9.3 Accounts Collection. At any time, Bank may notify any Person owing funds to any Loan Party of Bank’s security interest in such funds and verify the amount of such Account (including by requesting proof of delivery or access to Customers’ online a/p systems, matching purchase orders or contracts to invoices, analyzing Customer payment history, and direct telephonic or written communication with Customers). Any Loan Party shall collect all amounts owing to such Loan Party for Bank, receive in trust all payments as Bank’s trustee, and, except as otherwise provided hereunder, immediately deliver such payments to Bank in their original form as received from the Customer, with proper endorsements for deposit.

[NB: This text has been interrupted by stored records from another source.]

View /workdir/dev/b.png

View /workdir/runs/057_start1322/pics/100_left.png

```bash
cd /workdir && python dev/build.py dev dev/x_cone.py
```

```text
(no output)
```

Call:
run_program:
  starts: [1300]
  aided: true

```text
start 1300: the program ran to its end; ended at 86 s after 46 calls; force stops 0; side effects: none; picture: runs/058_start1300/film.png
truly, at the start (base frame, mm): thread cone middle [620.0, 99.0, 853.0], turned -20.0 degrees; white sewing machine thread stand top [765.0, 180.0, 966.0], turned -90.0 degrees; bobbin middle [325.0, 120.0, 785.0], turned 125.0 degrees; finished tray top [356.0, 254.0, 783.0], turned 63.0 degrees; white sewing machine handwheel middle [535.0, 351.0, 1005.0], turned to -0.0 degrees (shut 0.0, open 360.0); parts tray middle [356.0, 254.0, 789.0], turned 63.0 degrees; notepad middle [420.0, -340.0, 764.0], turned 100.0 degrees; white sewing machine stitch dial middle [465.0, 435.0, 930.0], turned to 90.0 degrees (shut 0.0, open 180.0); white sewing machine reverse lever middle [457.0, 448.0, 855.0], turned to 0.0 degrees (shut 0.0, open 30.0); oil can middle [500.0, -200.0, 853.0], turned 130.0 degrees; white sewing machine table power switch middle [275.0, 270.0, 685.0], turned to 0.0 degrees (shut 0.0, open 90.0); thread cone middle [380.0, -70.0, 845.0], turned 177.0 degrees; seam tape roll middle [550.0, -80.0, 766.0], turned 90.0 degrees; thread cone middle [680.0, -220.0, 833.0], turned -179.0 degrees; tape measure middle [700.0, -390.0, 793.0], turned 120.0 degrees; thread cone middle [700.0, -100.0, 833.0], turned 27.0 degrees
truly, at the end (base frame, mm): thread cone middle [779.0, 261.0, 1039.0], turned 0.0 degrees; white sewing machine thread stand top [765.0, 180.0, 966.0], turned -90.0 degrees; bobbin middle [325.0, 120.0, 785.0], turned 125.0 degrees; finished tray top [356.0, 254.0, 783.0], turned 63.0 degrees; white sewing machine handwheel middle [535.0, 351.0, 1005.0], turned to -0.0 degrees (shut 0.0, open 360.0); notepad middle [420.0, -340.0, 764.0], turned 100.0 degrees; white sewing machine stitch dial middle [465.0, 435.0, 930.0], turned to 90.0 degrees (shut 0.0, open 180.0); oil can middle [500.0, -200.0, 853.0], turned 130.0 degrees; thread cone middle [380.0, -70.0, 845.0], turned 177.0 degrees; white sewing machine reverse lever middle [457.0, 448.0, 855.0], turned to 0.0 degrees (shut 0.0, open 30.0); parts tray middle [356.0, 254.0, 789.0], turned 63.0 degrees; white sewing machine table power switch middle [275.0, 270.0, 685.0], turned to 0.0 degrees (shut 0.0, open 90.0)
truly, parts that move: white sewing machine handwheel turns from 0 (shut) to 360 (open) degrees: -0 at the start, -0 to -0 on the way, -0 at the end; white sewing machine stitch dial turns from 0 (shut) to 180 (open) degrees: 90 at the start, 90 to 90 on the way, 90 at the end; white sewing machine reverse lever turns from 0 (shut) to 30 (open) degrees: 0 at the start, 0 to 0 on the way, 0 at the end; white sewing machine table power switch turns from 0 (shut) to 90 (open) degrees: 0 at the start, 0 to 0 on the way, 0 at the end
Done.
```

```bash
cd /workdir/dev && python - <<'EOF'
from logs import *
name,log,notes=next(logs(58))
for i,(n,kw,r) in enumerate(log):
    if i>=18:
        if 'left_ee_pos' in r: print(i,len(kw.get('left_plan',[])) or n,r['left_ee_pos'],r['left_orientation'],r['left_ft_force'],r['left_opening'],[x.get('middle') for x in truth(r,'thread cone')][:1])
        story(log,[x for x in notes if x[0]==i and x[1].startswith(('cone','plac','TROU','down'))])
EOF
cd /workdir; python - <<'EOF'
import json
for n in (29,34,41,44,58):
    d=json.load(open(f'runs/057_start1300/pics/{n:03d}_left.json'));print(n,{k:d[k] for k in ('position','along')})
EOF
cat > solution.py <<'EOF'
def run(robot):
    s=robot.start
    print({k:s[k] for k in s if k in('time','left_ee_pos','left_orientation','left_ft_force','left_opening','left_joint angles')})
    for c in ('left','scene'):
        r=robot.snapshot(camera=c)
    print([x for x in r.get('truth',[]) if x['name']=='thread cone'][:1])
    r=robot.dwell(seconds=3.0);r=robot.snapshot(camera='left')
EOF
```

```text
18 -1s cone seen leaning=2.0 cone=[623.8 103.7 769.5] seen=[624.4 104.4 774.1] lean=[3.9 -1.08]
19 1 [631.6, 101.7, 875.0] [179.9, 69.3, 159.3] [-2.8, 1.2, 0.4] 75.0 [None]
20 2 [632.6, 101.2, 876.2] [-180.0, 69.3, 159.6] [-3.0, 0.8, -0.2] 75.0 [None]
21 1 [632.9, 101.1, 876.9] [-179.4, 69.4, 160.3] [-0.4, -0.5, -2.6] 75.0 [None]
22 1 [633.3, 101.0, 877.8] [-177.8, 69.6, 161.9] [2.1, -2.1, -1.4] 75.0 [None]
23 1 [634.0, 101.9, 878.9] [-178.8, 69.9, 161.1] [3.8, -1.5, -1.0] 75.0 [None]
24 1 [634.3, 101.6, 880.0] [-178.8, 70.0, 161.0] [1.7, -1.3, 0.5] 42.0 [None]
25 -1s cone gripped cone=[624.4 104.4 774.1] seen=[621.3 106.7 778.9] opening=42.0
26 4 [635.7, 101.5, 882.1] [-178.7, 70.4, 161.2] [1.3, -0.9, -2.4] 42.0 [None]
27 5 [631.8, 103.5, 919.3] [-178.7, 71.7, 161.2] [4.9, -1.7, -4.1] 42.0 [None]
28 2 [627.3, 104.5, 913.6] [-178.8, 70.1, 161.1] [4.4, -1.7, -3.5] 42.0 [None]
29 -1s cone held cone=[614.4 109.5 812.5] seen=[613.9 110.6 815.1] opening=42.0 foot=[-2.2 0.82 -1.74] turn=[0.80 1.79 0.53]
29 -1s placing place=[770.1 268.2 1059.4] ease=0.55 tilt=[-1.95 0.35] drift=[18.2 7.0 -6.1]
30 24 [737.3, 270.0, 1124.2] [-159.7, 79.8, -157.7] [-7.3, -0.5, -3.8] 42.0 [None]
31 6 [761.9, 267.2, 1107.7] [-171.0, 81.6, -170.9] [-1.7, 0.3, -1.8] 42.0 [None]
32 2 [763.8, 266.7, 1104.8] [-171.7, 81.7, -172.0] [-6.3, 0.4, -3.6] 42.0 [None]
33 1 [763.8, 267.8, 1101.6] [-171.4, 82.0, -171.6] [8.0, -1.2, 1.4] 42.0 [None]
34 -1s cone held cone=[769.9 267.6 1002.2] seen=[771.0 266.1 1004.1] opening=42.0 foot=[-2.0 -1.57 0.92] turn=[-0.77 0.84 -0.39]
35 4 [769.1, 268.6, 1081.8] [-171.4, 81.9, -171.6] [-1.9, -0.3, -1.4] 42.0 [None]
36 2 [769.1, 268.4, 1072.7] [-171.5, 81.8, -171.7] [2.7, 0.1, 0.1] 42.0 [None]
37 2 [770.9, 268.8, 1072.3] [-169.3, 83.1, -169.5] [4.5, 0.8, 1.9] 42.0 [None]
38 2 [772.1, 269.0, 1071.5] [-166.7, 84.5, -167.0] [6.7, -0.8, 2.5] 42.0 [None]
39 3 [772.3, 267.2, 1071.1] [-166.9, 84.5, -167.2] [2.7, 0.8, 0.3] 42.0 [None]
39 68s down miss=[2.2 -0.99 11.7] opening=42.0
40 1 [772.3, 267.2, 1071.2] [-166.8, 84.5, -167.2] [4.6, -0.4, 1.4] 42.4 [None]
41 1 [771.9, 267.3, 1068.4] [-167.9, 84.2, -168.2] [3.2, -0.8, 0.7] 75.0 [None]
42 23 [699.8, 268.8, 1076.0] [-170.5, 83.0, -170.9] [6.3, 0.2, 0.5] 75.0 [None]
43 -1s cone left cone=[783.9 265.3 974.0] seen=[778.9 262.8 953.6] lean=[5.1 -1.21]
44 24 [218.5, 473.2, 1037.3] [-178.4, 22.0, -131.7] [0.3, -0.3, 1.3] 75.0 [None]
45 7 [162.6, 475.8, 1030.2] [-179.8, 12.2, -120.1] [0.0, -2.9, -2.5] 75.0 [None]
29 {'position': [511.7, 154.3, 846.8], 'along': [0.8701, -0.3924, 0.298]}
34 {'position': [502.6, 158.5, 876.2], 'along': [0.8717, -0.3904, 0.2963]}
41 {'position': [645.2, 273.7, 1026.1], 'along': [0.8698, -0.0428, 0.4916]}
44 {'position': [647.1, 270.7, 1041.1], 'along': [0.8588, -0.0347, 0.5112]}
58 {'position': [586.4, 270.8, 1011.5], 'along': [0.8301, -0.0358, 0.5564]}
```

9.4 Bank Expenses. If any Loan Party fails to pay any amounts or furnish any required proof of payment due to third persons or entities, as required under the terms of this Agreement, then Bank may do any or all of the following after reasonable notice to Borrower: (a) make payment of the same or any part thereof; or (b) obtain and maintain insurance policies of the type discussed in Section 6.7 of this Agreement, and take any action with respect to such policies as Bank deems prudent. Any amounts so paid or deposited by Bank shall constitute Bank Expenses, shall be immediately due and payable, and shall bear interest at the then applicable rate hereinabove provided, and shall be secured by the Collateral. Any payments made by Bank shall not constitute an agreement by Bank to make similar payments in the future or a waiver by Bank of any Event of Default under this Agreement.
9.5 Bank’s Liability for Collateral. So long as Bank complies with reasonable banking practices, Bank shall not in any way or manner be liable or responsible for: (a) the safekeeping of the Collateral; (b) any loss or damage thereto occurring or arising in any manner or fashion from any cause; (c) any diminution in the value thereof; or (d) any act or default of any carrier, warehouseman, bailee, forwarding agency, or other person whomsoever and all risk of loss, damage or destruction of the Collateral shall be borne by Borrower.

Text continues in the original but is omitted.